Mulheres trans denunciam preconceito de gênero em unidade prisional
Por: Jadson Lima
05 de março de 2025
MANAUS (AM) – Duas mulheres transsexuais, privadas de liberdade, no Centro de Recuperação Agrícola Silvio Hall de Moura (CRASHM), em Santarém (PA), relataram a uma equipe da Defensoria Pública da União (DPU) que sofrem desrespeito à identidade de gênero por outros detentos da unidade prisional e por agentes penitenciários que atuam no local. A informação consta em um ofício do Ministério Público Federal (MPF), datado de 27 de fevereiro, que aponta discriminação institucional.
No documento, o MPF recomendou que a Secretaria de Estado de Administração Penitenciária do Pará (Seap) e a direção da unidade adotem medidas para garantir direitos de mulheres transexuais e travestis que estejam cumprindo pena no CRASHM. Para sugerir as mudanças, o órgão cita uma pesquisa da Revista Brasileira de Epidemiologia, que coletou dados entre os anos de 2019 e 2021, a qual aponta que mais de 60% das mulheres trans e travestis ficaram presas com homens cisgênero.
De acordo com o estudo, mais de um quarto das entrevistadas – cerca de 26,3% – sofreu agressão, e 13,8% relataram ter sofrido violência sexual durante o encarceramento. A mesma pesquisa, diz o MPF, registrou que 40% dos detentos trans foram vítimas de violência sexual, “número que contrasta significativamente com a taxa de apenas 4% entre os demais presos”.

“A situação acima caracteriza um cumprimento de pena cruel e, ainda tornando-se precárias as condições da dignidade da pessoa humana dentro dos estabelecimentos prisionais, indo de encontro aos dispositivos constitucionais e aos tratados internacionais de direitos humanos, como a Convenção Interamericana contra o Racismo, a Discriminação Racial e Formas Correlatas de Intolerância, adotada na Guatemala”, diz trecho do documento.
Na recomendação, o MPF também destacou que o Supremo Tribunal Federal (STF), ao julgar a Ação Direta de Inconstitucionalidade por Omissão (ADO) 26, firmou o entendimento de que o conceito de racismo ultrapassa aspectos estritamente biológicos ou fenotípicos e alcança a negação da dignidade e da humanidade de grupos vulneráveis, de modo que os casos de homofobia e/ou transfobia devem ser enquadrados como crimes de racismo.
O procurador da República Vitor Vieira Alves pontuou, ainda, que o Brasil, por ser signatário da Convenção Interamericana contra o Racismo, a Discriminação Racial e Formas Correlatas de Intolerância, adotada na Guatemala, deve garantir igualdade a todo ser humano, bem como o direito à igual proteção contra o racismo, a discriminação racial e formas correlatas de intolerância, em qualquer esfera da vida pública ou privada.
No documento, a autoridade deu um prazo de dez dias para que as autoridades estaduais identifiquem todas as mulheres trans e travestis que estão cumprindo pena na Unidade de Custódia e Reinserção de Santarém (UCR), que é destinada exclusivamente a pessoas do sexo masculino.
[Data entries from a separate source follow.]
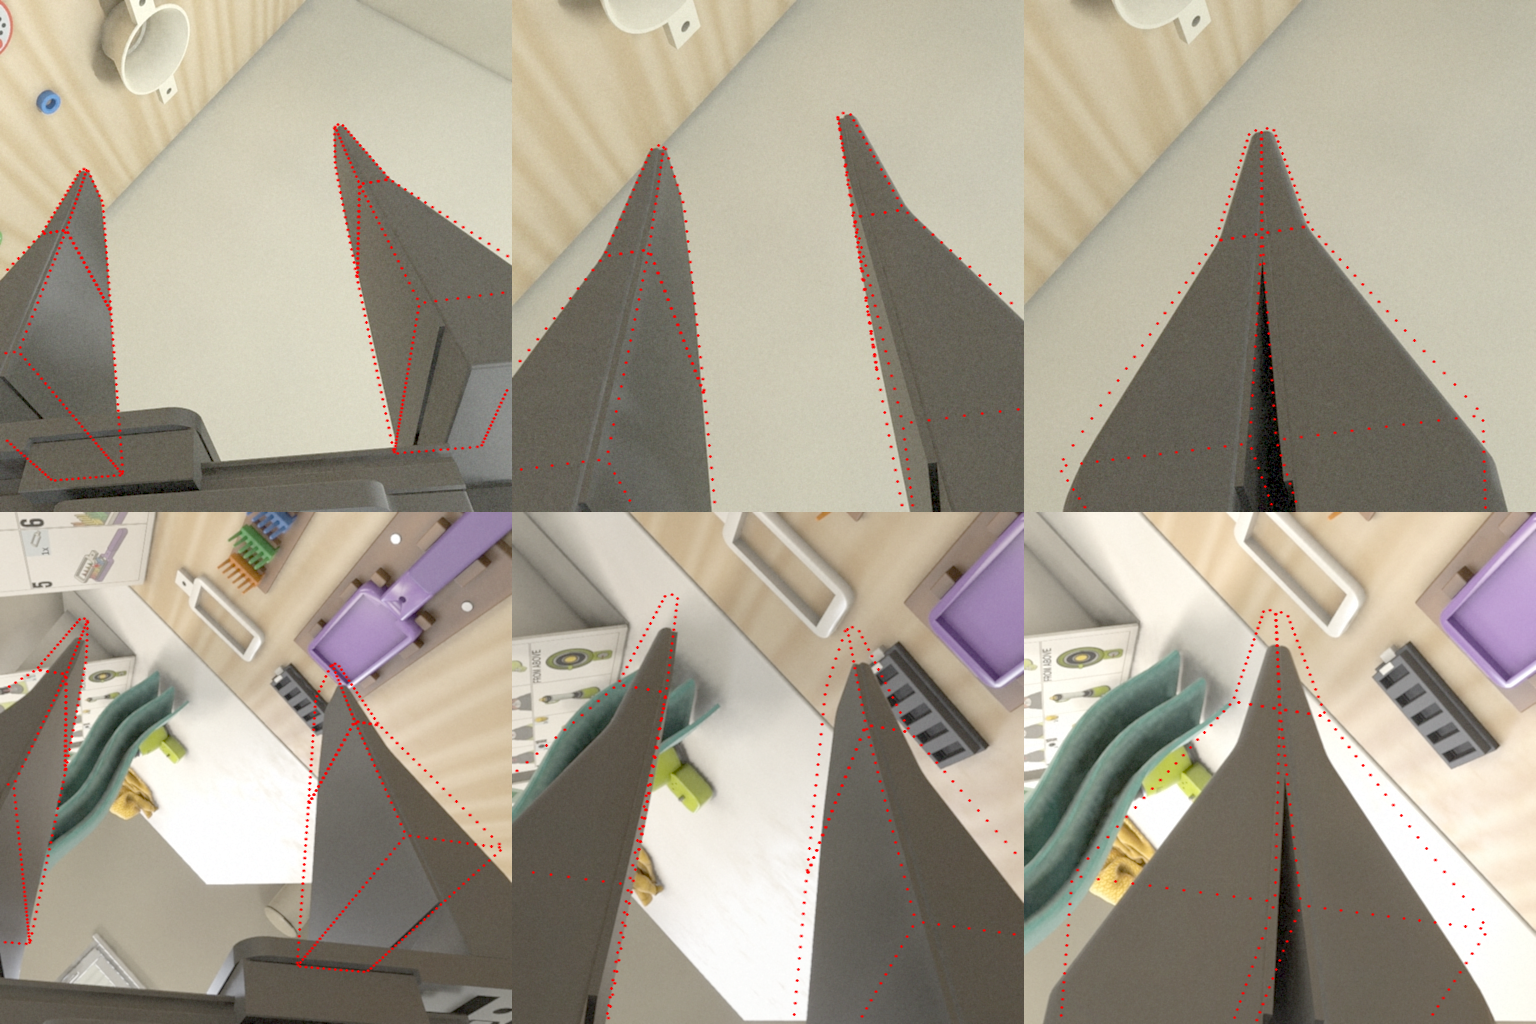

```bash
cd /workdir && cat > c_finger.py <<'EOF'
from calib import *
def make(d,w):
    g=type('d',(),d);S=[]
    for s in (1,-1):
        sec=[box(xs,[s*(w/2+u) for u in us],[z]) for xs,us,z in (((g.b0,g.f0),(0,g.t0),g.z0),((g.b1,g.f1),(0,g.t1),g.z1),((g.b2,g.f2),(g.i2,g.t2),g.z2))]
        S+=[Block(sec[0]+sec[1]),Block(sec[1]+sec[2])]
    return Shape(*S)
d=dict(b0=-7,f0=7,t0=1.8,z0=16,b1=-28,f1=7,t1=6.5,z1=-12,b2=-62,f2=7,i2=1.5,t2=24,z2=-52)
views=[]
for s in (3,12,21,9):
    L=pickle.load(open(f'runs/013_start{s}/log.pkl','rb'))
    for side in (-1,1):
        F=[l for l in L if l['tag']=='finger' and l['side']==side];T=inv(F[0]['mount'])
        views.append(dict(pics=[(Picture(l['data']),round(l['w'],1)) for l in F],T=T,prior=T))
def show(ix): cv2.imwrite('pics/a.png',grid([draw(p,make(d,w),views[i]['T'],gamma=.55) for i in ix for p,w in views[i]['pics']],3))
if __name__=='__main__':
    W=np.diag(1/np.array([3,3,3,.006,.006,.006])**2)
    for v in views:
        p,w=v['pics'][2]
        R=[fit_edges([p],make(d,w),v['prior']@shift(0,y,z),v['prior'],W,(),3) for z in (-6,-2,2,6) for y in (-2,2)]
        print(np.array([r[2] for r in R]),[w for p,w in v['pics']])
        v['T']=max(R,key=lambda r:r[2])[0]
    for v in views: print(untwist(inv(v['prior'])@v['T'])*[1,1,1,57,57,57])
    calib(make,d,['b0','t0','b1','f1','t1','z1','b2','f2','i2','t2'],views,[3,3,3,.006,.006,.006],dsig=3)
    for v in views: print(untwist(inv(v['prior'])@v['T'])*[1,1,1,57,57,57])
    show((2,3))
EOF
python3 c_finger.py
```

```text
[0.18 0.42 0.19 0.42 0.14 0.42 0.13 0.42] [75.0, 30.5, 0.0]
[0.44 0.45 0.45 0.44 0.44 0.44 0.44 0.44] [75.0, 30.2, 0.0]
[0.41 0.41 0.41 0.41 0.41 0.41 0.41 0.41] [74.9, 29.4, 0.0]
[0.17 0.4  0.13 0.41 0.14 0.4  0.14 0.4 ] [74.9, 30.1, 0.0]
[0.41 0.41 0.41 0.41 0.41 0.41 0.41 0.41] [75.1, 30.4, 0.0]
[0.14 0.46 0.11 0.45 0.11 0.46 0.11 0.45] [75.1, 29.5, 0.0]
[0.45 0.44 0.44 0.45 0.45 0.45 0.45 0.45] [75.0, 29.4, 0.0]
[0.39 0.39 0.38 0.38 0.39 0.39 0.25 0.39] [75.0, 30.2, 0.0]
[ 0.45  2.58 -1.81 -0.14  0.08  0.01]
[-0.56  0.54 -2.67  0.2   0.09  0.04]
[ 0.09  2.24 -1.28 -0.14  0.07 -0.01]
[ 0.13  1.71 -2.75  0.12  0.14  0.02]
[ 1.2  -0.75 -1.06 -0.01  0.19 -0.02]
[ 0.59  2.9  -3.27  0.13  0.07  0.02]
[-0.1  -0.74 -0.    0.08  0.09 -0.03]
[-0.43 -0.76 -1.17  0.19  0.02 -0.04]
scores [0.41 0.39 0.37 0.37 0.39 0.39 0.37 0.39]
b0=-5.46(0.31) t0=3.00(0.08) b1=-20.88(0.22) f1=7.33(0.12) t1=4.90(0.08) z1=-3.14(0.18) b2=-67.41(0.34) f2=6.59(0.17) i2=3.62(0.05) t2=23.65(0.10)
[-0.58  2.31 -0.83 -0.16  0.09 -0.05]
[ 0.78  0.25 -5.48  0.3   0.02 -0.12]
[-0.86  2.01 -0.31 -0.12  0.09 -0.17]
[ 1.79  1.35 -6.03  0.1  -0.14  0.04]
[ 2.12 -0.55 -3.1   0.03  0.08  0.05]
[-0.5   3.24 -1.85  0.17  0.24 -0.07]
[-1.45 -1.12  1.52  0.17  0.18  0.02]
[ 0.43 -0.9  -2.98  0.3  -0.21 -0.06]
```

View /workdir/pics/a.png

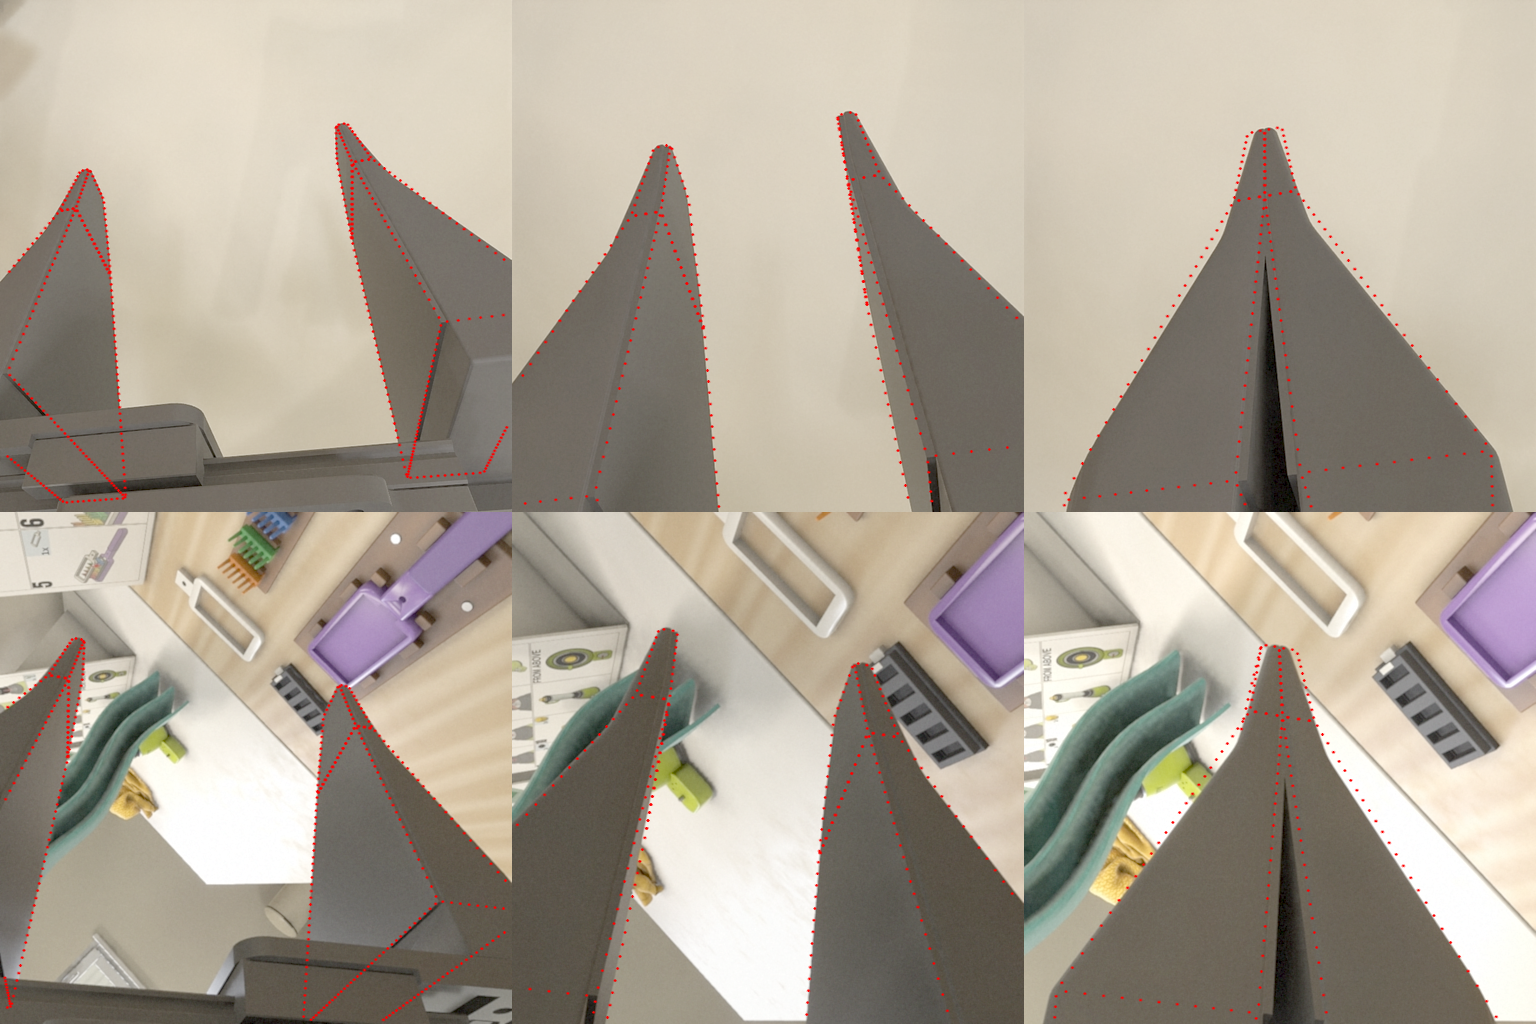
O MPF também pediu a imediata transferência de uma das detentas para a Unidade de Custódia e Reinserção Feminina (UCRF) de Santarém.
A recomendação foi emitida porque tramita no MPF o Procedimento Administrativo nº 1.23.002.000853/2024-57, instaurado para apurar discriminação institucional de gênero no Centro de Recuperação Agrícola Silvio Hall de Moura, em Santarém (CRASHM). Veja a íntegra:
A CENARIUM entrou em contato com a Secretaria de Administração Penitenciária do Pará, por meio da assessoria de imprensa, para solicitar informações sobre a transferência de uma das detentas, bem como a identificação das demais presas na unidade. A pasta também foi questionada sobre o descumprimento de tratados que falam sobre os direitos dessa população. Até o fechamento desta reportagem, não houve retorno.